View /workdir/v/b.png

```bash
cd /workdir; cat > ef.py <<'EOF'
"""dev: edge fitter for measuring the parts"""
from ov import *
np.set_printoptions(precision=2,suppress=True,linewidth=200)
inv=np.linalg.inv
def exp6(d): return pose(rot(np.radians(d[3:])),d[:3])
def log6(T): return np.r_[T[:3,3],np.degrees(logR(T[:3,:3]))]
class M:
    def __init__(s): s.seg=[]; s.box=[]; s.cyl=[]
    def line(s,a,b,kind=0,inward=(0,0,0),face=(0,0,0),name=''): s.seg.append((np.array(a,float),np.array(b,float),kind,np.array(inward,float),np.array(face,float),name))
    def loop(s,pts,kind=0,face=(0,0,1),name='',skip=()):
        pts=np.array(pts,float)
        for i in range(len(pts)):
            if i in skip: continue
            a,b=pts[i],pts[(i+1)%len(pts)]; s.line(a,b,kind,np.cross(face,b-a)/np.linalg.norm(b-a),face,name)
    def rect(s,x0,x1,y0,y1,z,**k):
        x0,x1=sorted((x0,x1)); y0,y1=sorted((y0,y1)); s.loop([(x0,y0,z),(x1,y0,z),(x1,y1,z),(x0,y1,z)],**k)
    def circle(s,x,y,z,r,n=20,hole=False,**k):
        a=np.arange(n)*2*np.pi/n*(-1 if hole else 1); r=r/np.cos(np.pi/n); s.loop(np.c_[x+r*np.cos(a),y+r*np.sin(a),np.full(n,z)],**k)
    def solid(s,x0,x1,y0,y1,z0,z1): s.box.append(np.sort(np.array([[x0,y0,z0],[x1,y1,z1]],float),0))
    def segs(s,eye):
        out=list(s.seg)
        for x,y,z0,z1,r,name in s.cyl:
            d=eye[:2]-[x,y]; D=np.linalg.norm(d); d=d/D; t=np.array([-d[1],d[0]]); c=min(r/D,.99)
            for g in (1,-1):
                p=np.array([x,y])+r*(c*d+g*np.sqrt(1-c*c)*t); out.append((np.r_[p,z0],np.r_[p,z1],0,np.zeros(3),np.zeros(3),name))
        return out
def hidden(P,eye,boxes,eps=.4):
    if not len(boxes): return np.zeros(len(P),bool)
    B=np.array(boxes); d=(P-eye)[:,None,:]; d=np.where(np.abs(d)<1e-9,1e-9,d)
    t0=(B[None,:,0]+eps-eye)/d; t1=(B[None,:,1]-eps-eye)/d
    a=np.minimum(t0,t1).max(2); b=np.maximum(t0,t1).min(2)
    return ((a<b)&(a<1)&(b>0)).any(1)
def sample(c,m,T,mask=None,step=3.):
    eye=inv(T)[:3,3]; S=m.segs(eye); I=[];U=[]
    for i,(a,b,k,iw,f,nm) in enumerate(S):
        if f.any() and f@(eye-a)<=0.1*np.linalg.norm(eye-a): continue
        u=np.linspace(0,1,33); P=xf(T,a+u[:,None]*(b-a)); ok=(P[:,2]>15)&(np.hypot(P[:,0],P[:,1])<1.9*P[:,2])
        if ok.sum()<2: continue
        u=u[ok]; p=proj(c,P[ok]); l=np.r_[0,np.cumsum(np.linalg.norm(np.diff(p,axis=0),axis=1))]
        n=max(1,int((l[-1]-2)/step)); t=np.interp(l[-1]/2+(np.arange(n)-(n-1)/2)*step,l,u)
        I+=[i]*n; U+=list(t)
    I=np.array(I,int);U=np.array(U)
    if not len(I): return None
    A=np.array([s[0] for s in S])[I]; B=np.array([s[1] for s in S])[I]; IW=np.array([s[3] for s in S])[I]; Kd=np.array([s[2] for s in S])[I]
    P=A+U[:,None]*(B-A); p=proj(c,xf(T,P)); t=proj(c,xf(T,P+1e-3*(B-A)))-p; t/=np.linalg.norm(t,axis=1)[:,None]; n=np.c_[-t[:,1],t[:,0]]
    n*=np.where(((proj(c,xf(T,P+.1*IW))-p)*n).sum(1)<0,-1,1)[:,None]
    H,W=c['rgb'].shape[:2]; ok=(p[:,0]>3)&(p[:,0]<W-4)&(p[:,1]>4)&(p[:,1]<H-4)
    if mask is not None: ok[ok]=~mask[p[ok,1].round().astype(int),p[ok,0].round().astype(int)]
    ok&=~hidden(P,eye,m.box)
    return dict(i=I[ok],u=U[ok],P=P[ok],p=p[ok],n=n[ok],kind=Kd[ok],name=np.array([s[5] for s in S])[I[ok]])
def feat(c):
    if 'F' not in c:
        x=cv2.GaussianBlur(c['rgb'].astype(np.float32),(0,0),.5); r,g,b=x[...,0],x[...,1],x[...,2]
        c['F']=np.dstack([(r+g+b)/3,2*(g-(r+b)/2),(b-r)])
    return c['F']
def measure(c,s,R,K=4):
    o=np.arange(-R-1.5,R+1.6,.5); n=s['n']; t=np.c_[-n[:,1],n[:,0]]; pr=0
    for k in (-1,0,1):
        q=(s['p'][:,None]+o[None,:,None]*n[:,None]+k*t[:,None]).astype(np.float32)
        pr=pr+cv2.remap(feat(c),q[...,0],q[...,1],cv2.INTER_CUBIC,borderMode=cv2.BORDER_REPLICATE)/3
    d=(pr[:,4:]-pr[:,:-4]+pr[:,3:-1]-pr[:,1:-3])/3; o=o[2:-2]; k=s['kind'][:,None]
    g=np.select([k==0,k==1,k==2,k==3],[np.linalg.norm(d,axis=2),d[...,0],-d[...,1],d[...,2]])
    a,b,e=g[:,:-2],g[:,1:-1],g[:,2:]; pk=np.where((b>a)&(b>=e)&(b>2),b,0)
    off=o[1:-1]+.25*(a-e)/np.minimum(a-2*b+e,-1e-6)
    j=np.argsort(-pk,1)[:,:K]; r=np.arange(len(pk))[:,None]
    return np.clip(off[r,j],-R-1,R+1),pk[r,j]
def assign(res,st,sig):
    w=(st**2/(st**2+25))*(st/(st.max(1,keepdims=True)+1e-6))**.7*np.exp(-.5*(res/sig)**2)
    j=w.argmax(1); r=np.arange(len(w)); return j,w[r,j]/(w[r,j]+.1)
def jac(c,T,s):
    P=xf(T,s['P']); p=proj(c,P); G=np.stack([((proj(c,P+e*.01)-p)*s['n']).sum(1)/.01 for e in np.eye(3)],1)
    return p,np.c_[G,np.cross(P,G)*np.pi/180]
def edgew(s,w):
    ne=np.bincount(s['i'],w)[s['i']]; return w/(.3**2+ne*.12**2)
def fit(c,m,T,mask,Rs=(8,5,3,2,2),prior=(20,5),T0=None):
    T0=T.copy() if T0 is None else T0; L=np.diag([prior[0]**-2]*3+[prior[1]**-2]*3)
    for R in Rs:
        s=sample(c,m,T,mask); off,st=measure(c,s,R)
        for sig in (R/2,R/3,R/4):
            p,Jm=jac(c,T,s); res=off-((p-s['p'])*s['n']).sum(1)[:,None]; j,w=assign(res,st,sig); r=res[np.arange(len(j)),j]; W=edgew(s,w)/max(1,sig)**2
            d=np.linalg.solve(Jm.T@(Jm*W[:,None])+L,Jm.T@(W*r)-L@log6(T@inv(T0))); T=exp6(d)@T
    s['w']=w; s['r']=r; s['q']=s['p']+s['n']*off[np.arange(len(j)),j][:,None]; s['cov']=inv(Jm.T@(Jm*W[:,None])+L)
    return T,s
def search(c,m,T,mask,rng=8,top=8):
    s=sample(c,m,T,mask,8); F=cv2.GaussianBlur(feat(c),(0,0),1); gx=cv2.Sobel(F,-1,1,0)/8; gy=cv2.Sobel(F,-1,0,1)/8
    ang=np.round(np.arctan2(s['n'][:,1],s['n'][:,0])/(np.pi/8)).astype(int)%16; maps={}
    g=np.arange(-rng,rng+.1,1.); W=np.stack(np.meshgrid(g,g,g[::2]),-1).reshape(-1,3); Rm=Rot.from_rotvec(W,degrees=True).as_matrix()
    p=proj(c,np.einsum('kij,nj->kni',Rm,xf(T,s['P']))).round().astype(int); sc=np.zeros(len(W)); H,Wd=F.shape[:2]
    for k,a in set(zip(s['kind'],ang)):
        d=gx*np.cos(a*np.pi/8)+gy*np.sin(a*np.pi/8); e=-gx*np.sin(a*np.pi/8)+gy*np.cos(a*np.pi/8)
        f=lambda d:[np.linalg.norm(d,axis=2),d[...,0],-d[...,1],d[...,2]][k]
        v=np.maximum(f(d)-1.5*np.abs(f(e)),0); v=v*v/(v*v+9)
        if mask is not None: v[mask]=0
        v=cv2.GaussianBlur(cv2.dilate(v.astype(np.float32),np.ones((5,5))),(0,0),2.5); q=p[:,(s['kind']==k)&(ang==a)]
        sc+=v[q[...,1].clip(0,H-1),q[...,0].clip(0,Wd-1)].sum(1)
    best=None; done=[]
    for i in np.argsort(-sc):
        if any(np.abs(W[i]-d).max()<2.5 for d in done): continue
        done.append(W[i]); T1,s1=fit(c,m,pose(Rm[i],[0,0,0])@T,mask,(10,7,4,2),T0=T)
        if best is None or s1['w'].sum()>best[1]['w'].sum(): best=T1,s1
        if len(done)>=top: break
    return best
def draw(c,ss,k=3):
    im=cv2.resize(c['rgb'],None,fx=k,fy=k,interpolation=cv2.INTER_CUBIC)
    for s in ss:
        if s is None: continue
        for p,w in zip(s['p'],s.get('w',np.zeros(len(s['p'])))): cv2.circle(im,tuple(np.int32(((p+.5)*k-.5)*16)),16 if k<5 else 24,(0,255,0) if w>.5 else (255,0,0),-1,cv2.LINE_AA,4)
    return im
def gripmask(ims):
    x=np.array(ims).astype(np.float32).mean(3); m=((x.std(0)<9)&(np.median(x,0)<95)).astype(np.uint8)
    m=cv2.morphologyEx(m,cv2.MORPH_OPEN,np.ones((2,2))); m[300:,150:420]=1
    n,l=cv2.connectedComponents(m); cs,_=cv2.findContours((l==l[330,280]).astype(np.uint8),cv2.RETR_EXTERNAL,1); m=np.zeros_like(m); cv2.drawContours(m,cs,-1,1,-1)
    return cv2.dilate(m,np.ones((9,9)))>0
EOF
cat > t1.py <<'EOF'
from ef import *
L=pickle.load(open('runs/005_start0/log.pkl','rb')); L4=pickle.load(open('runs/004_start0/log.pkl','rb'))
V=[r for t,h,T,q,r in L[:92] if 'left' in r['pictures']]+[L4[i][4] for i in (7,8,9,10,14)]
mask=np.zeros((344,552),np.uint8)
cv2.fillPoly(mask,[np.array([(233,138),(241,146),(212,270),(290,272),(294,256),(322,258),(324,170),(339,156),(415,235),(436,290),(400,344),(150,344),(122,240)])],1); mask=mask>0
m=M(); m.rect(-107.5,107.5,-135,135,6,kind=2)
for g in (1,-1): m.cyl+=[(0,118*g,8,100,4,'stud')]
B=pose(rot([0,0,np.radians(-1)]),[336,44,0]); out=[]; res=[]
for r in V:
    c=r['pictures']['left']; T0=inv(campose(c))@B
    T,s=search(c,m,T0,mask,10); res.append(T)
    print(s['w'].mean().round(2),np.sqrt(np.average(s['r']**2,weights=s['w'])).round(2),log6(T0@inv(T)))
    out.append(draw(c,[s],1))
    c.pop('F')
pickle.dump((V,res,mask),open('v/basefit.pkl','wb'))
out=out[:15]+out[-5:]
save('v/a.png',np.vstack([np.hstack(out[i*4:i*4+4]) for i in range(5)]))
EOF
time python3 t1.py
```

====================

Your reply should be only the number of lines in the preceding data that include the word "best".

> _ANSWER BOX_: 3